И наконец, ходить пешком полезно для здоровья, да и удобнее. Можно подолгу стоять перед этим зданием, так властно притягивающим его внимание, так часто вторгающимся в его творческую жизнь.
«Старый Бэтлехем», в просторечии Бедлам, знаменитый дом для умалишенных, построен сравнительно недавно – в 1675 году. Это великолепное, внушительное здание, лучшее в бойком районе Мурфилд; случайно или намеренно, но выстроено оно по образцу знаменитого тюильрийского дворца – великолепной резиденции Людовика XIV. Сообщают мемуаристы эпохи, что так оскорблен был король-Солнце этой вольной или невольной насмешкой, что приказал он соорудить специальную пристройку к своему дворцу – для уборных – в стиле лондонского Сент-Джемского дворца. Но кто же лучше Свифта может насладиться единством стиля Тюильри и Бедлама? Не назвал ли он в девятой главе «Сказки» обитателя Тюильри бешеным сумасшедшим…
Свифт стоит перед импозантным зданием с его двумя крыльями, куполами и широким фронтоном; его видно издали, через тенистый сад, заключенный в каменную ограду. Затем широкая терраса и два входа – две железные решетки, у одной статуя тихого, у другой статуя буйного помешательства служат как бы визитной карточкой здания. И одна над другой – во всю длину громадного здания – пятьсот сорок футов – две крытые галереи. Он мог войти в галереи, подняться в нарядный салон в центре верхней галереи, здесь назначали друг другу свидания лондонские модники и модницы – Бедлам был всегда открыт для осмотра, – здесь скоплялись толпы любопытных провинциалов, здесь пили и ели, едва ли не танцевали. И отсюда мог он проникнуть в зарешеченные клетки умалишенных, лежавших на соломенных подстилках, брошенных на земляной пол, – многие из них прикреплены были цепью к стене. Кто же безумнее – те, кто выстроил это здание, такое приятное извне, такое страшное изнутри, – или те, кто населяет его? – так спрашивал безымянный остроумец эпохи. Конечно, не Свифту, автору предложения о предоставлении обитателям Бедлама высших должностей в государстве, удивиться этому вопросу.

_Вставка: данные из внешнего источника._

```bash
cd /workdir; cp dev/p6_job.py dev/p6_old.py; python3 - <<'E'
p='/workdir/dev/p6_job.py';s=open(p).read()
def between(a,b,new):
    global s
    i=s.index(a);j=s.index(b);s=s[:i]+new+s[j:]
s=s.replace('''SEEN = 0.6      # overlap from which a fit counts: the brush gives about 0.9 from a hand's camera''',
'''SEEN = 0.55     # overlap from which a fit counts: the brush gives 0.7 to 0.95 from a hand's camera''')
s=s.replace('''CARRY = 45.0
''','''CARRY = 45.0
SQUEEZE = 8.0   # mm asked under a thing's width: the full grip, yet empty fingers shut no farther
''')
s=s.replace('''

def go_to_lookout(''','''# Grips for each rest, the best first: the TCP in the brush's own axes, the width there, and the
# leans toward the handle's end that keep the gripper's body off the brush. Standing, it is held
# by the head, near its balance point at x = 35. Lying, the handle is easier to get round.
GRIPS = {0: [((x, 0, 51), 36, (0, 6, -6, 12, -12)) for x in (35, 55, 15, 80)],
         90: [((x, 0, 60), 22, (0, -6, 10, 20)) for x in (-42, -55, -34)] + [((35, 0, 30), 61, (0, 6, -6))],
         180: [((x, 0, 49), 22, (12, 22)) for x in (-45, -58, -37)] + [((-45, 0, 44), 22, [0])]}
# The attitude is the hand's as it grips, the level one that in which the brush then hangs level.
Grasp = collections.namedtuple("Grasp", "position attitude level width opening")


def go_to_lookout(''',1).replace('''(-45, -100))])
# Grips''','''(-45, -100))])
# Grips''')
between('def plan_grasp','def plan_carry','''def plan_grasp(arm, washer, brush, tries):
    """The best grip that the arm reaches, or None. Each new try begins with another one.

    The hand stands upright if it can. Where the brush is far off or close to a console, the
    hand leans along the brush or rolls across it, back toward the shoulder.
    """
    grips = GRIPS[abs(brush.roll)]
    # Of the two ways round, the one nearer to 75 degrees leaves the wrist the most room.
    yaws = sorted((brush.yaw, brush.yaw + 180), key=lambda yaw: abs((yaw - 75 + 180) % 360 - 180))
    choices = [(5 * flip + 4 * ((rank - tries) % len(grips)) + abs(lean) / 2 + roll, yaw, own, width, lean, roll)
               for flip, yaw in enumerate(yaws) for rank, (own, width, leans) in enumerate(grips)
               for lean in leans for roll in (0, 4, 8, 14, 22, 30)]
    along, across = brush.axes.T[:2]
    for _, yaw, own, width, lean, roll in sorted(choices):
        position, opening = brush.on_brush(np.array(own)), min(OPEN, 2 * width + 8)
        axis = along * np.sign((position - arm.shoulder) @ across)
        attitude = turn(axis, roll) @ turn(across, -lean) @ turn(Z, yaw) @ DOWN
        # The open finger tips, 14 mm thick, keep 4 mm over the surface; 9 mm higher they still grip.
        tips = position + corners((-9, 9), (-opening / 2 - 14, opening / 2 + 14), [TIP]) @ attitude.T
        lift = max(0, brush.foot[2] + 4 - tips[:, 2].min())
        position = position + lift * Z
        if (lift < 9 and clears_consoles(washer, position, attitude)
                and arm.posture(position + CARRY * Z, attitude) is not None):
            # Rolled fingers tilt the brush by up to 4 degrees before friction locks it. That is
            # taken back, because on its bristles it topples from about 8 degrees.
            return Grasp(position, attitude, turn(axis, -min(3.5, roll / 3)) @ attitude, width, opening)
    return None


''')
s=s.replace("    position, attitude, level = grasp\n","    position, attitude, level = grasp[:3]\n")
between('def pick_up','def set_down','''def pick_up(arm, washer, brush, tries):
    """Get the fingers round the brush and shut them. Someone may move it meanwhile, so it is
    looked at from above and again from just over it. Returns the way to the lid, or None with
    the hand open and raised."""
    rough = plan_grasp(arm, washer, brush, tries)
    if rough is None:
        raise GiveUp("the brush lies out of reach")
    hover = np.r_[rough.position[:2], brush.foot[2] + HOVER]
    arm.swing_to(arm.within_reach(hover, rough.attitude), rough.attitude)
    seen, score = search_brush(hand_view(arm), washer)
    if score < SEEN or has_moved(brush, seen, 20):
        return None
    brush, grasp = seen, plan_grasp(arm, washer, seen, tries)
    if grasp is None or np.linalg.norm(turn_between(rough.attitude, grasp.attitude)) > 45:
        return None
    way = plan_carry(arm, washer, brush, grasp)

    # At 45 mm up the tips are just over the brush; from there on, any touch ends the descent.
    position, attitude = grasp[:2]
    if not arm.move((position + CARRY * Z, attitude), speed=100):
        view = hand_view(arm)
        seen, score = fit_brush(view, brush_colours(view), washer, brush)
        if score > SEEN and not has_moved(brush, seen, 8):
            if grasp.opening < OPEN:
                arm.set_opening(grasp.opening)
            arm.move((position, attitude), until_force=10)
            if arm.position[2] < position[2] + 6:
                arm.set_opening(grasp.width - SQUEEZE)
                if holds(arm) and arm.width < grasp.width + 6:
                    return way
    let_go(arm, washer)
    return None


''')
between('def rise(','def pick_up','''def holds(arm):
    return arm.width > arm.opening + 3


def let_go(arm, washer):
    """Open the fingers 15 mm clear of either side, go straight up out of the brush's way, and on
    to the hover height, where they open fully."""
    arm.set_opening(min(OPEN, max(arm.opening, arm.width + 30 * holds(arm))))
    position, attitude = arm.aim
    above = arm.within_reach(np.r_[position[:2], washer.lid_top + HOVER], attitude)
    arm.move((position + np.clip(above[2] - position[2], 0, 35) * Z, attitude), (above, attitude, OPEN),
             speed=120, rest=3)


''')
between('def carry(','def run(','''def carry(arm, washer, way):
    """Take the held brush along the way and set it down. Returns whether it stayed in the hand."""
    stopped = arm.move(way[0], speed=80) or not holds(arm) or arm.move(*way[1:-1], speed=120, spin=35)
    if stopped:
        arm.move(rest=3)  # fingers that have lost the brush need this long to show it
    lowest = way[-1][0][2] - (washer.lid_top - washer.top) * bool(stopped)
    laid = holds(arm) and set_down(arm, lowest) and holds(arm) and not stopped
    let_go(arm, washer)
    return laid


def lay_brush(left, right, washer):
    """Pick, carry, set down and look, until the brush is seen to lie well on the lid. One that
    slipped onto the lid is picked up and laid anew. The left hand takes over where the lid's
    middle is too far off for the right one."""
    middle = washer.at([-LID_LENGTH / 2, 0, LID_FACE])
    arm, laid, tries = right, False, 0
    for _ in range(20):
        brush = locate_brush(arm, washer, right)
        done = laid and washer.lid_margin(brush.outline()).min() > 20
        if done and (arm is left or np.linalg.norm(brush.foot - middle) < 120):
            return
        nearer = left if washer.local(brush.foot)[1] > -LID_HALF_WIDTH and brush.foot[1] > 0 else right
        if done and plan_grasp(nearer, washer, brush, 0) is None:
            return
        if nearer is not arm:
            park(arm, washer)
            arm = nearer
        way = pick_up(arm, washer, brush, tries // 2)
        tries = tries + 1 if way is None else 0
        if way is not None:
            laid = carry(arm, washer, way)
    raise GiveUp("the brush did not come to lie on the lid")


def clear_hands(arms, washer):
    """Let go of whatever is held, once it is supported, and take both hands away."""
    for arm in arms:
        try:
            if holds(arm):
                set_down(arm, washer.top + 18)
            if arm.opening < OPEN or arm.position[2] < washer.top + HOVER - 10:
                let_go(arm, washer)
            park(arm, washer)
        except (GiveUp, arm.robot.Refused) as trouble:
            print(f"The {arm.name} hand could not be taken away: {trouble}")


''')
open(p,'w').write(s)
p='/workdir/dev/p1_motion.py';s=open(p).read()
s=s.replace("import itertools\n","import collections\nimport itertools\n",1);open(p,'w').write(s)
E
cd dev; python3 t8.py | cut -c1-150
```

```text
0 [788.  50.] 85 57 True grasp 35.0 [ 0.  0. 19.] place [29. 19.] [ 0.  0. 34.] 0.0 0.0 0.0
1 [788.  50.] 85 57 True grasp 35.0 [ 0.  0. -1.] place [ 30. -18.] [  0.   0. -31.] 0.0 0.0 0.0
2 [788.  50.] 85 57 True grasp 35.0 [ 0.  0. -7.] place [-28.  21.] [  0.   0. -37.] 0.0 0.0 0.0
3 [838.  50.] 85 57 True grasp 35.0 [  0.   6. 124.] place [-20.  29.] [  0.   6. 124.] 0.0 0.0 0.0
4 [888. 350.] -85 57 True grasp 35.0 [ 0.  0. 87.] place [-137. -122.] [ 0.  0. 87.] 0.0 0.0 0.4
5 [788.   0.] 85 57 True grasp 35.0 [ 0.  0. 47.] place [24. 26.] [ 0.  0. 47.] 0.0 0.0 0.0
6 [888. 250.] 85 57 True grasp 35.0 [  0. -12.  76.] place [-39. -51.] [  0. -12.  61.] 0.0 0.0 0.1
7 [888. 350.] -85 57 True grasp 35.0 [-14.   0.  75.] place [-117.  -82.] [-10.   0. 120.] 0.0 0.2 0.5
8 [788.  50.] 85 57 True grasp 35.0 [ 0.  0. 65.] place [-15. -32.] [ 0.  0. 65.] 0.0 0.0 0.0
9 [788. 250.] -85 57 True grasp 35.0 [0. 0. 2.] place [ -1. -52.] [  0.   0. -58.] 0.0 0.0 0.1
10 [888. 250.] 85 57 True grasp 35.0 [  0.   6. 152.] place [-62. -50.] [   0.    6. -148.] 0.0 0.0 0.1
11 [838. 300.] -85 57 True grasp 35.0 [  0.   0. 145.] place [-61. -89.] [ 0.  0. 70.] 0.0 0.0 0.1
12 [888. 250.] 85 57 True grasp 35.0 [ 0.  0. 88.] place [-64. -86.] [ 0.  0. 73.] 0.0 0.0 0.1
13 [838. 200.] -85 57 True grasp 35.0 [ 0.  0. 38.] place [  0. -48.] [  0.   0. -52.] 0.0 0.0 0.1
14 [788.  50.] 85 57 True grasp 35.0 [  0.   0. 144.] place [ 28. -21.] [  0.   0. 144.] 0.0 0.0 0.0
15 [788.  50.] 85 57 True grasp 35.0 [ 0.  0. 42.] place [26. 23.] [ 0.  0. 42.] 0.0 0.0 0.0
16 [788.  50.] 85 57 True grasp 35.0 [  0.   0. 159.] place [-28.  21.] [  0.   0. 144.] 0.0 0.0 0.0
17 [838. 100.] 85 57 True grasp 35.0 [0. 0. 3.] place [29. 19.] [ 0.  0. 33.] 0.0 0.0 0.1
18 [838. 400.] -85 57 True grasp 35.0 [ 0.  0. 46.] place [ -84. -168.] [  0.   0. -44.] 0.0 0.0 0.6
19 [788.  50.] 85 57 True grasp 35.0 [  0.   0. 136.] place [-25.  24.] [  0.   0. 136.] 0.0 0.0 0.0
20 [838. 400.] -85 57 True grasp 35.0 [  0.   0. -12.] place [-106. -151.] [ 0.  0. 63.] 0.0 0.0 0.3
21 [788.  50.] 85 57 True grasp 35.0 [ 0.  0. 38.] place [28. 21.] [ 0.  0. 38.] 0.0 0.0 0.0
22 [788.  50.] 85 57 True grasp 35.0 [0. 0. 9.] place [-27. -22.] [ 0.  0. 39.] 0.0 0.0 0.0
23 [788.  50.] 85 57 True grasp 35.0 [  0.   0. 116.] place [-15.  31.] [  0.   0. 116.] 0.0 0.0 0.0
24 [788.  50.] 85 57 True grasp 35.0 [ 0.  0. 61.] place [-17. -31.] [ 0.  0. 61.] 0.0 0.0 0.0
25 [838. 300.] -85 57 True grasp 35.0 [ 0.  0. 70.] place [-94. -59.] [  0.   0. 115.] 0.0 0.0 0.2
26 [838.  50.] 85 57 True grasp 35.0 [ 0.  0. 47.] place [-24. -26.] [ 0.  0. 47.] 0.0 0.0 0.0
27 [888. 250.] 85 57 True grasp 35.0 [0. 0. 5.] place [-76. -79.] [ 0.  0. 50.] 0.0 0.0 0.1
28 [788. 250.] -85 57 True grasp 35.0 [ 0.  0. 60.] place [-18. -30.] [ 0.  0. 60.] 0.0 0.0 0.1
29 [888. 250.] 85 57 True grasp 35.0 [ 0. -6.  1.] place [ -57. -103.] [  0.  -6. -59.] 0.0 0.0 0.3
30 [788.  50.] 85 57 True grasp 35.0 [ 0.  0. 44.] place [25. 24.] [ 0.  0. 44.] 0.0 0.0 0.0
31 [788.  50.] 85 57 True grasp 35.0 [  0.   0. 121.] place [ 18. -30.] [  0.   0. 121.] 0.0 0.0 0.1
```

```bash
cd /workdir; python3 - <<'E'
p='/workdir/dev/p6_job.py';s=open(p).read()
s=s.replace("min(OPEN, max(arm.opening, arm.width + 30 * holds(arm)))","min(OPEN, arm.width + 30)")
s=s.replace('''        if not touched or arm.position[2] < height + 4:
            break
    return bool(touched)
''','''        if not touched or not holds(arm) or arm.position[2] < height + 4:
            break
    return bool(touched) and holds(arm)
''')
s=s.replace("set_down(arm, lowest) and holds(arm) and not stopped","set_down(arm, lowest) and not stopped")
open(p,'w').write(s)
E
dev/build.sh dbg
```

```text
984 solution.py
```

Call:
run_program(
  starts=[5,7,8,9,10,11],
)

Несколько кварталов с востока города на запад, мрачных, тесных, воздухом нищеты, грязи и людского пота насыщенных кварталов, – и Свифт перед другим зданием. Не так оно величественно и не так обширно, как Бедлам, но ярость посетителей этого здания в определенные часы – сравнится ли с ней ярость самых буйных помешанных Бедлама? Видит Свифт, как вбегают ежедневно от двух до четырех в здание Лондонской королевской биржи толпы людей с бьющимся сердцем, лихорадочным взглядом и отравленной душой… Видит он, как подъезжают к бирже украшенные гербами кареты на высоких рессорах, откуда выходят денежные бароны, лорды векселей, обступаемые больными жаждой людьми, жаждущими хоть капли золотого дождя, проливающегося иногда над Лондоном. А теперь, когда бушует война на полях Фландрии, война, которую оплачивают финансисты из Сити, – теперь так часто льется благодатный дождь: тридцать пять миллионов фунтов дало Сити королеве Анне при посредстве лондонской биржи для ведения войны.